Miller apparently writes amazing books inspired by Greek mythology and she's definitely an author that a lot of people recommend if you're looking for books to do with mythology. Circe sounds incredible and I just need that push to pick it up.

5. The City of Brass by S. A. Chakraborty

 
Nahri has never believed in magic. Certainly, she has power; on the streets of 18th century Cairo, she’s a con woman of unsurpassed talent. But she knows better than anyone that the trade she uses to get by—palm readings, zars, healings—are all tricks, sleights of hand, learned skills; a means to the delightful end of swindling Ottoman nobles.

But when Nahri accidentally summons an equally sly, darkly mysterious djinn warrior to her side during one of her cons, she’s forced to accept that the magical world she thought only existed in childhood stories is real. For the warrior tells her a new tale: across hot, windswept sands teeming with creatures of fire, and rivers where the mythical marid sleep; past ruins of once-magnificent human metropolises, and mountains where the circling hawks are not what they seem, lies Daevabad, the legendary city of brass, a city to which Nahri is irrevocably bound.

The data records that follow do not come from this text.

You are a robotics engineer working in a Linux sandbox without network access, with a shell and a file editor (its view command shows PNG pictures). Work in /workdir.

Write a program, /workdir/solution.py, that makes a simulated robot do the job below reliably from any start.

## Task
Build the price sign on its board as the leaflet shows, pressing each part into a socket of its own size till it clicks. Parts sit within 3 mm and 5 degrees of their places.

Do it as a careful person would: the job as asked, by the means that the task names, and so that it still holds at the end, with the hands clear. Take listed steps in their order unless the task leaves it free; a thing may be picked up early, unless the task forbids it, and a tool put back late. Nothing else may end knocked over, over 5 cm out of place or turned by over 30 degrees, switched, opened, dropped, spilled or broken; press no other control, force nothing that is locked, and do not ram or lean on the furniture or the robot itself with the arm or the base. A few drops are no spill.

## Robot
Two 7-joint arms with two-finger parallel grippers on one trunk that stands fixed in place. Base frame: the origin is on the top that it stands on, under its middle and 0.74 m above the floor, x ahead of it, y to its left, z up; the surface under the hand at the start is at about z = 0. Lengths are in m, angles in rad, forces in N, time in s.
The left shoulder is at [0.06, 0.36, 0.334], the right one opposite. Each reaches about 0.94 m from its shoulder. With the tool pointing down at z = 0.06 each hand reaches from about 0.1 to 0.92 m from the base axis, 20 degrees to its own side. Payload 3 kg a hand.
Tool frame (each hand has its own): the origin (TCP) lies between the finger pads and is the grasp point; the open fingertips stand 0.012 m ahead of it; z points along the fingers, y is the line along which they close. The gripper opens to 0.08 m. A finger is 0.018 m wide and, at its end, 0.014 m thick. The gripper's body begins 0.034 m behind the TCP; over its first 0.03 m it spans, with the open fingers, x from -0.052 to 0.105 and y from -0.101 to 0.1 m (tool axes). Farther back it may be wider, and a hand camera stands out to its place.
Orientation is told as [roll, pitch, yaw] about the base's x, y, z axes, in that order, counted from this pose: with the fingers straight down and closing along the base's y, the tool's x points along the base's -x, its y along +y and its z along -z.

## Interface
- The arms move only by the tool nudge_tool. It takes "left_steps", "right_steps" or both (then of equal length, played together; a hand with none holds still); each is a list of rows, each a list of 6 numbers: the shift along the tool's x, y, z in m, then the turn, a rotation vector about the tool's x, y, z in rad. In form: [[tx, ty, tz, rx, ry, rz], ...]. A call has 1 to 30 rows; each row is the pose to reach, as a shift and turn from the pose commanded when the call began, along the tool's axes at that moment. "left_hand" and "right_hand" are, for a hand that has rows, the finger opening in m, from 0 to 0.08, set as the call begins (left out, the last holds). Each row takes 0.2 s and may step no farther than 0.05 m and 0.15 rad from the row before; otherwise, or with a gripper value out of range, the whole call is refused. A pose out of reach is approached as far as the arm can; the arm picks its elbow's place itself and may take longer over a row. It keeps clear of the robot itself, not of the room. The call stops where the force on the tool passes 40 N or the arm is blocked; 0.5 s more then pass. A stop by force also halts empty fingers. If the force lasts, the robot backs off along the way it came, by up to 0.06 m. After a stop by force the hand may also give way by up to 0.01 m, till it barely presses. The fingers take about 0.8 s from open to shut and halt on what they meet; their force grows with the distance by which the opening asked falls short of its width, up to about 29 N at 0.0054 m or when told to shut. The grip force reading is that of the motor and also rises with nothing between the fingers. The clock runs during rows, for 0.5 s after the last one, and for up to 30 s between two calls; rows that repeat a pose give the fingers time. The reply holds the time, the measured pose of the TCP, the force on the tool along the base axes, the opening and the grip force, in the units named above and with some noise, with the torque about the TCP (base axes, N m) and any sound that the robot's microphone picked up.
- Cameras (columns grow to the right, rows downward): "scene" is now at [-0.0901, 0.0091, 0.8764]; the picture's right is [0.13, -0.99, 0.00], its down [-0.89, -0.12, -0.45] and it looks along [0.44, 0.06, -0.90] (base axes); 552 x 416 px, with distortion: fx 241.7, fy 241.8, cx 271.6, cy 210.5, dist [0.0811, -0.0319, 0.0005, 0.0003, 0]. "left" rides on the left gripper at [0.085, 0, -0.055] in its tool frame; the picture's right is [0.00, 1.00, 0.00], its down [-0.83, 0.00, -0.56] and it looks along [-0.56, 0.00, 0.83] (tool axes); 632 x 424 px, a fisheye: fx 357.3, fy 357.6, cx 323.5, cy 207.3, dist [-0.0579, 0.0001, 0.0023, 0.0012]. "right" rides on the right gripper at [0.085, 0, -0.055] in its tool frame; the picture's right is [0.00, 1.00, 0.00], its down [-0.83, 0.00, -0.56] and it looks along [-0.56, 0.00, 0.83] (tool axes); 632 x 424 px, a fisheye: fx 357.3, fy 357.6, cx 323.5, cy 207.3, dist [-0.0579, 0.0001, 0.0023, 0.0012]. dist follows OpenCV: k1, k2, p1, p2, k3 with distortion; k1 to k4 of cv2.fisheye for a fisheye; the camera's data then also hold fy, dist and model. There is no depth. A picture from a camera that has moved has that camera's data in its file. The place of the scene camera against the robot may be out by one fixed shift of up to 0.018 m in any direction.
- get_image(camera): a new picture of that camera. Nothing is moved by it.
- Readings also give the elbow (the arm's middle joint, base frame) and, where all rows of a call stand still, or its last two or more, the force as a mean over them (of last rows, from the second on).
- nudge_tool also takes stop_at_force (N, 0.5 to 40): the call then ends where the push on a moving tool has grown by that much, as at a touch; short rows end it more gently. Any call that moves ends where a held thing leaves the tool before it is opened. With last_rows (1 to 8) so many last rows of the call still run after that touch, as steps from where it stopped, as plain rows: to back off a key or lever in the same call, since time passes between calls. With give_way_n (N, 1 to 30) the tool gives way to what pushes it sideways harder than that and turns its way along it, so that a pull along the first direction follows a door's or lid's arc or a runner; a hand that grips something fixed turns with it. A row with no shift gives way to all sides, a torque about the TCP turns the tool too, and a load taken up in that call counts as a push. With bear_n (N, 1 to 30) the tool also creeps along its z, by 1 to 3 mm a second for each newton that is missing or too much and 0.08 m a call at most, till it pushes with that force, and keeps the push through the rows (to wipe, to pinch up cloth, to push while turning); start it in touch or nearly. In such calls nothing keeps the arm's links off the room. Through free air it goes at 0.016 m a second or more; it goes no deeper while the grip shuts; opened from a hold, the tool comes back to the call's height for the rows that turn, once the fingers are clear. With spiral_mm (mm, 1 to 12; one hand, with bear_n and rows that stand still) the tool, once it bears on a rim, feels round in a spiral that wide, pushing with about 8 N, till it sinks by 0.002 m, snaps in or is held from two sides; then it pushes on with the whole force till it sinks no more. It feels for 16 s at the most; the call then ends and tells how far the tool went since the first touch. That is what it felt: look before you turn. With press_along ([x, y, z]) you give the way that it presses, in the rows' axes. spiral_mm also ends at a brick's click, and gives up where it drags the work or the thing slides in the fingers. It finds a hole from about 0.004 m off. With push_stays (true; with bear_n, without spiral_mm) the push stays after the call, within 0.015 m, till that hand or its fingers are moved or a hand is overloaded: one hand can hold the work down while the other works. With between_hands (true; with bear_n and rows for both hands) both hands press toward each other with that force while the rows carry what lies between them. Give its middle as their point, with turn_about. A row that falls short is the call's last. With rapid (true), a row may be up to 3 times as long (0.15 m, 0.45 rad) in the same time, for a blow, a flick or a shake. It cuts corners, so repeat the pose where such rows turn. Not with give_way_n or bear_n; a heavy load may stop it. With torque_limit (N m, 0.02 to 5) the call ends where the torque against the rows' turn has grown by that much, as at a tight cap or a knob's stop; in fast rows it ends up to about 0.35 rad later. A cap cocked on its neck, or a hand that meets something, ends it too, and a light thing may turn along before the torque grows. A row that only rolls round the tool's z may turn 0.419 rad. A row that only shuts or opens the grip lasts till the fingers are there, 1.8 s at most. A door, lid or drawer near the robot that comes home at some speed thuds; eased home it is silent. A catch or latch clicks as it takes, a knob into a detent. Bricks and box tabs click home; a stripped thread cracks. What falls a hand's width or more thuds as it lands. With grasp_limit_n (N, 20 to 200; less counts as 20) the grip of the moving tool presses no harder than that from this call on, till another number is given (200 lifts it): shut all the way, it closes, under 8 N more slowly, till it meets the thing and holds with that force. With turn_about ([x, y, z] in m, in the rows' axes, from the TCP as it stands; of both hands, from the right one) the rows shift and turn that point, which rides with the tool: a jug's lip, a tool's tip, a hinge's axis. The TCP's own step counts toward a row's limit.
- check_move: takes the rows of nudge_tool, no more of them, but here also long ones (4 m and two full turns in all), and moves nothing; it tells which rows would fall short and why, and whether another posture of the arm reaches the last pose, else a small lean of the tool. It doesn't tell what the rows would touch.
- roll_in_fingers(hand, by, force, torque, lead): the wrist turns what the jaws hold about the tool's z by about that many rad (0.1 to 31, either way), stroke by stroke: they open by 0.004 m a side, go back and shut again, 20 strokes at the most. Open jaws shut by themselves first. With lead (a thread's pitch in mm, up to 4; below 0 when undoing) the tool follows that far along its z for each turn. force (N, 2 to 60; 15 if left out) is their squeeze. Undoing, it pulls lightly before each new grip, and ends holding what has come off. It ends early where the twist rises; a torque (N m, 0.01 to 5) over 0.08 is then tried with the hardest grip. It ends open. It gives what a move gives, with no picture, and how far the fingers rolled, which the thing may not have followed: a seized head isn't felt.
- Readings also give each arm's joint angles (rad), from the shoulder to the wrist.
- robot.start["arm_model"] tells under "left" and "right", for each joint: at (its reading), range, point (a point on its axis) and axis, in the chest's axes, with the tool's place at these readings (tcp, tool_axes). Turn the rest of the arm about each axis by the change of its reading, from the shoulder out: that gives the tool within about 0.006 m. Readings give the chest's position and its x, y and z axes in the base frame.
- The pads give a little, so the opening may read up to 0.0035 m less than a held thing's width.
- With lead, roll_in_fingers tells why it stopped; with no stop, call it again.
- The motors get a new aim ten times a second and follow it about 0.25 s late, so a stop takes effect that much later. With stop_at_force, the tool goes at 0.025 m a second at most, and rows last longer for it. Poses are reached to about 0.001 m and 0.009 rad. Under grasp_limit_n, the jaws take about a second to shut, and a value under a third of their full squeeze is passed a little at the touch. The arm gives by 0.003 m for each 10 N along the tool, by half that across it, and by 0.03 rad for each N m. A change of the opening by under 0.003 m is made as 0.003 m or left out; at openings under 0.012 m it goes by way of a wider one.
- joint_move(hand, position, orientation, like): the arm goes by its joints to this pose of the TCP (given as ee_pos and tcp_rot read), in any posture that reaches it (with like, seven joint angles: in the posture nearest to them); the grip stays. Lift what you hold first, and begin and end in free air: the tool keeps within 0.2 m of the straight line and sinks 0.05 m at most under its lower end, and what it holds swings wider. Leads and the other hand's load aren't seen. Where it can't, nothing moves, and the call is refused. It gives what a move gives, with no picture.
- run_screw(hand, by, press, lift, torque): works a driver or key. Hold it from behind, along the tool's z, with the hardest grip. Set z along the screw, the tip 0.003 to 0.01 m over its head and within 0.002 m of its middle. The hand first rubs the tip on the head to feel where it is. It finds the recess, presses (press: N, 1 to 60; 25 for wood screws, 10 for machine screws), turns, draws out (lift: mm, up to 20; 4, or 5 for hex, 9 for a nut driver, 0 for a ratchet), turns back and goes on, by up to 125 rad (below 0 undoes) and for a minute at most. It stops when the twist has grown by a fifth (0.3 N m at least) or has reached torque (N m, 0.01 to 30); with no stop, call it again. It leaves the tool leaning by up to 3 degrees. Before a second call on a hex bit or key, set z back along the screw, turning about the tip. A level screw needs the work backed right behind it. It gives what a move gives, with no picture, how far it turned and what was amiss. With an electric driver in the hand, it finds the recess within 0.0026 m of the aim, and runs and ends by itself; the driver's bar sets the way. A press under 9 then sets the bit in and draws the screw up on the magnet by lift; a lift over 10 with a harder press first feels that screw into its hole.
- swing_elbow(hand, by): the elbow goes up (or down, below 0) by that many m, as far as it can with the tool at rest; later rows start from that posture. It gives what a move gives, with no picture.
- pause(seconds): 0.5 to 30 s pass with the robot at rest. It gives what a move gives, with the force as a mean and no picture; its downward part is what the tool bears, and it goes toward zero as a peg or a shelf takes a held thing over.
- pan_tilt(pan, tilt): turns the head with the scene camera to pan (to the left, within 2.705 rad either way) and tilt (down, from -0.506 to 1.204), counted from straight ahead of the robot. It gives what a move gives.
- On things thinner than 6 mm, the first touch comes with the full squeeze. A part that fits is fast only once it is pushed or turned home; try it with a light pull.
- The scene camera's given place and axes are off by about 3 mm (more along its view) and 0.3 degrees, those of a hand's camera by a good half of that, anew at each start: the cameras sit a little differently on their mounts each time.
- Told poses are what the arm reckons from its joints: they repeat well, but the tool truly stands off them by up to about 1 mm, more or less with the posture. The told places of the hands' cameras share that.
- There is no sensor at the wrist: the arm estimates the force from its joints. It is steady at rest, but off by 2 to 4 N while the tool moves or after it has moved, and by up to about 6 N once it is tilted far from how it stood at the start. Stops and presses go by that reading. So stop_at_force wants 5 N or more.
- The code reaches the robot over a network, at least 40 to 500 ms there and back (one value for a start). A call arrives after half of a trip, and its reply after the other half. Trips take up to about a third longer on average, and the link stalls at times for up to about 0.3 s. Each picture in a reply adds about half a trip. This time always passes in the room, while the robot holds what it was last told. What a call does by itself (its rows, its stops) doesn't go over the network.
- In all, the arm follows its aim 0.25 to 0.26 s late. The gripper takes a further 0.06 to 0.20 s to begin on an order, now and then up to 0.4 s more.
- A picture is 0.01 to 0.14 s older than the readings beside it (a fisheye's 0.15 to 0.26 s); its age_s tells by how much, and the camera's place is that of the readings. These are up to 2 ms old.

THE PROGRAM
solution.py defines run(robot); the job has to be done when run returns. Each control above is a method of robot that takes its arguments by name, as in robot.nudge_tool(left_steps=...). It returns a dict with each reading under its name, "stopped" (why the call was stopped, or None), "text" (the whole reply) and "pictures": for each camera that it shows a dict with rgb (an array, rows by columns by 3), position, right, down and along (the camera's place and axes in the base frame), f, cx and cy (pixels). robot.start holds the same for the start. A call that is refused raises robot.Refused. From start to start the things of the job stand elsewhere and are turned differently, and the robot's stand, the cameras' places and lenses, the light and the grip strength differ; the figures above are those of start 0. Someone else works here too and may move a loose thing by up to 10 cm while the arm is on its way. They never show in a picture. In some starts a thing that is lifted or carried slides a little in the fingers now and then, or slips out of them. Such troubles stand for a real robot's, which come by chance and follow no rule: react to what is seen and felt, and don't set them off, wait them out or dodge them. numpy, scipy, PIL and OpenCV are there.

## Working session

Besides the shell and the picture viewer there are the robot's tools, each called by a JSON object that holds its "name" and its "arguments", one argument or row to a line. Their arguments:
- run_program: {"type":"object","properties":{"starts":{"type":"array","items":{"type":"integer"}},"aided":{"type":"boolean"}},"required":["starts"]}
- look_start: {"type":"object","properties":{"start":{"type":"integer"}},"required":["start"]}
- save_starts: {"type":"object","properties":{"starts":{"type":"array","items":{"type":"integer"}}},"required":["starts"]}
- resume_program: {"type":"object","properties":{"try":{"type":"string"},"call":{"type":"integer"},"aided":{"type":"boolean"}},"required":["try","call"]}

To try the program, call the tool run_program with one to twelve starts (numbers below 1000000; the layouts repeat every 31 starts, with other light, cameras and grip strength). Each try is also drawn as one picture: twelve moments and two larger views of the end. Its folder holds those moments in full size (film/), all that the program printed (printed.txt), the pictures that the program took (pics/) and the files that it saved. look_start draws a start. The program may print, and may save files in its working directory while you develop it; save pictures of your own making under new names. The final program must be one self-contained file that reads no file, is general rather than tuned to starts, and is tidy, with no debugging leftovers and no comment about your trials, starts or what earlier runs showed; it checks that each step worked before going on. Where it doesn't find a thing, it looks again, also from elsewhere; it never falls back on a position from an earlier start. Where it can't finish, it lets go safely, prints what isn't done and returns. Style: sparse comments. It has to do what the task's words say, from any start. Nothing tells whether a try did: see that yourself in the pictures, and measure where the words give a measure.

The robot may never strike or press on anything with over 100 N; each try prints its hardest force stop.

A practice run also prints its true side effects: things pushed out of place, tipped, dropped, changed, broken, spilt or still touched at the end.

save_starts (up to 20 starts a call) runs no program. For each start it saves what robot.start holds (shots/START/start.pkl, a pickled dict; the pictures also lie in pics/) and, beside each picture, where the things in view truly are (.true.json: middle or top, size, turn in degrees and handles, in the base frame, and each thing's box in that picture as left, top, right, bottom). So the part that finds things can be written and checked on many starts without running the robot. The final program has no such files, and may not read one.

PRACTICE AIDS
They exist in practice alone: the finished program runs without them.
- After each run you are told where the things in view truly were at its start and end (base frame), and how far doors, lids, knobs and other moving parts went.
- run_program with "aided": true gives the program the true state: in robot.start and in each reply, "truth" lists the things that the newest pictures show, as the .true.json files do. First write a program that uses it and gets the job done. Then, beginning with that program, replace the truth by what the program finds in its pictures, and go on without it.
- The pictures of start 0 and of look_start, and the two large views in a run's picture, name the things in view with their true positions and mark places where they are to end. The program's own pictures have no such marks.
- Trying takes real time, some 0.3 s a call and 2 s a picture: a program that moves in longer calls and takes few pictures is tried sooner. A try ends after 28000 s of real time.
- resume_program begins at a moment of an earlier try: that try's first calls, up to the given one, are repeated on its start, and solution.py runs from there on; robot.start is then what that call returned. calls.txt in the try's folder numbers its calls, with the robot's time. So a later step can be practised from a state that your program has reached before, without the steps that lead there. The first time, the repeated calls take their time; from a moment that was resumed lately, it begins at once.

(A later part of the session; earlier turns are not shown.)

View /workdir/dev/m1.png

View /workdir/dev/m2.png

In that city, behind gilded brass walls laced with enchantments, behind the six gates of the six djinn tribes, old resentments are simmering. And when Nahri decides to enter this world, she learns that true power is fierce and brutal. That magic cannot shield her from the dangerous web of court politics. That even the cleverest of schemes can have deadly consequences.

After all, there is a reason they say be careful what you wish for...
 
Taking inspiration from Middle Eastern mythology, so many people have fallen under the spell of this series. I'm usually wary when it comes to pure fantasy but I have a feeling this could become a new favourite (hopefully, seeing as I already bought the whole trilogy!)